OPM requested reconsideration in Jordan v. OPM, 86 MSPR 144 (2000), but was again unsuccessful in a split decision. Beth S. Slavet, then Board Acting Chairman, pointed out that the Board’s decision “does not allow agencies and employees to conspire to obtain retirement benefits whenever its suits their purposes.” Rather, “the Board decision merely holds that OPM may continue to give effect to a canceled removal merely because the cancellation was carried out pursuant to a settlement agreement.” While reiterating that OPM does not have authority to “disregard an agency’s cancellation of an adverse action,” it “may deny the appellant’s request for an annuity if it determines that she is not disabled or is otherwise ineligible for an annuity, subject, of course, to the Board’s review.” Acting Chairman Slavet concluded that: “There is no discernible reason to disallow as untimely a disability retirement application from an individual who receives a retroactive grant of extended leave in a settlement agreement, while allowing an individual who is removed after an equally long or longer period of leave to make a timely filing.”

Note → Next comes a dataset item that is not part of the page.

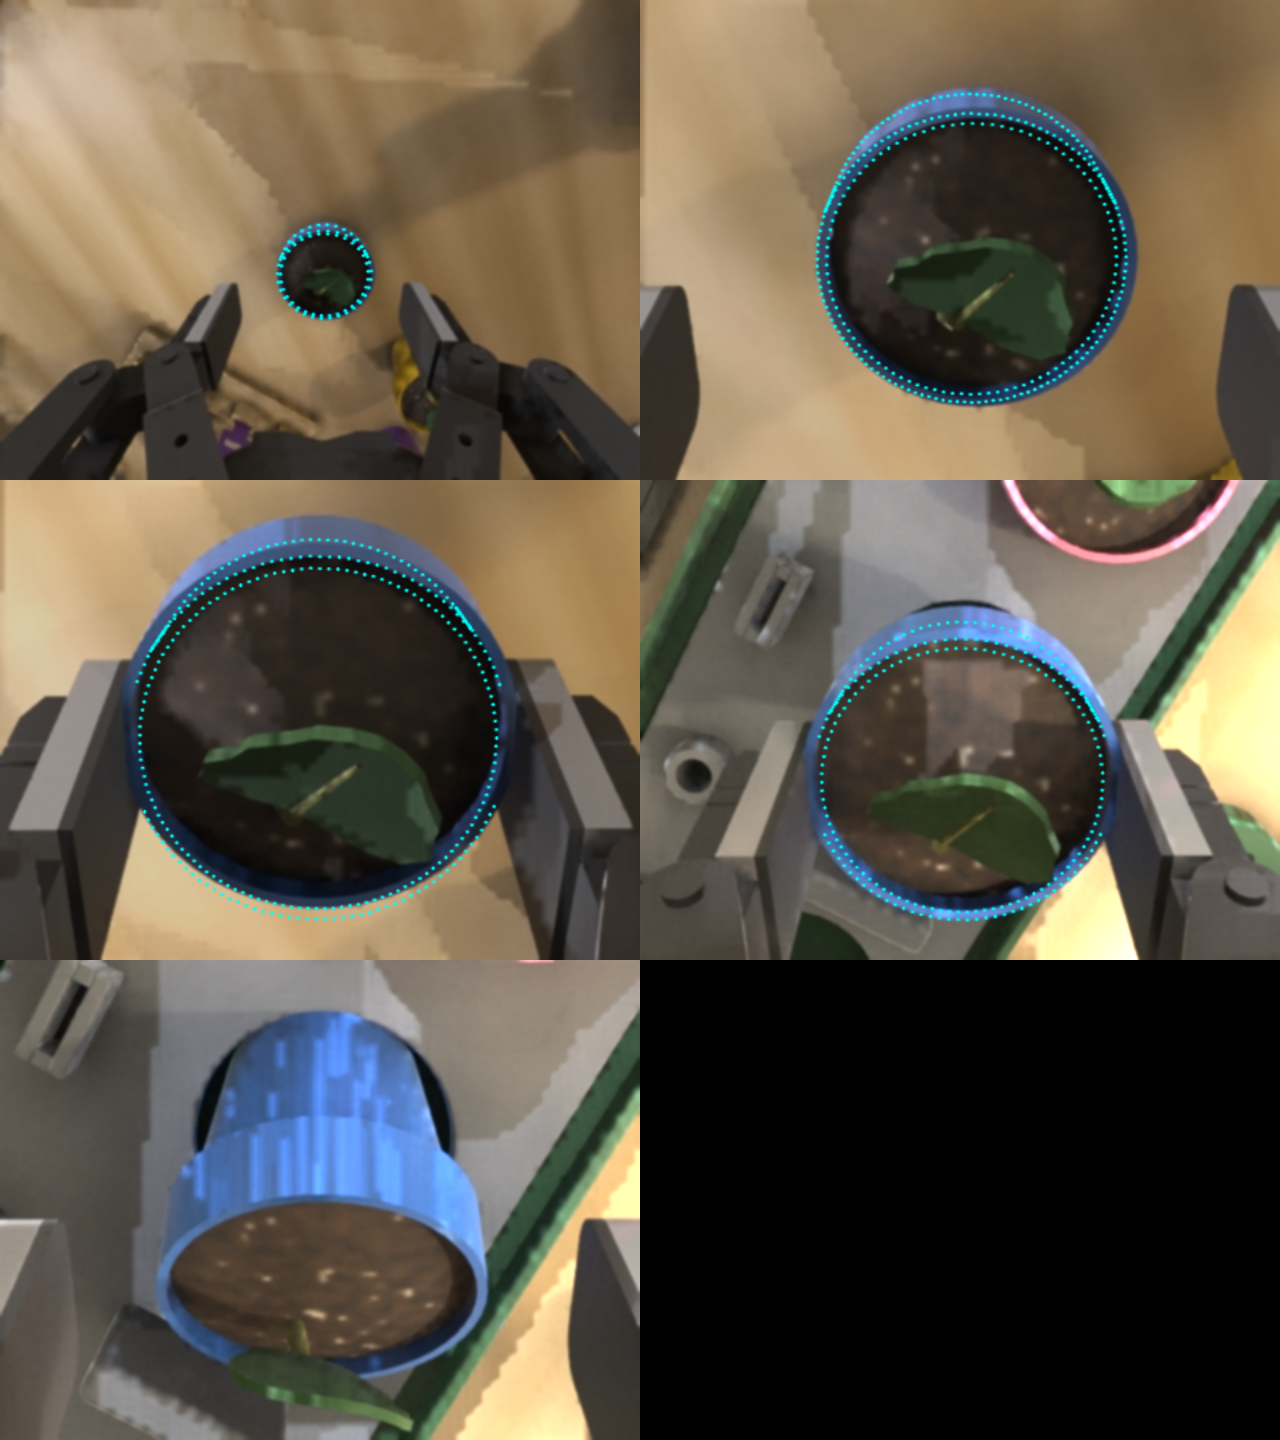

A similar result was reached in Bynum v. OPM, 89 MSPR 1 (2001), where the Board upheld the terms of a settlement agreement between an applicant for disability retirement and the agency that provided for a removal due to “termination/disability.” This resulted in the application of the Bruner presumption of a rebuttable prima case of eligibility for disability retirement as the employee was removed for a medical condition rather than for cause. Bruner v. OPM, 966 F.2d 290, 293-94 (Fed. Cir. 1993). The Board went on to determine that the employee met her burden of persuasion “because the medical evidence unambiguously indicates that her medical condition as diagnosed by her psychiatrist renders her unable to meet the requirement of her position that she be emotionally stable.”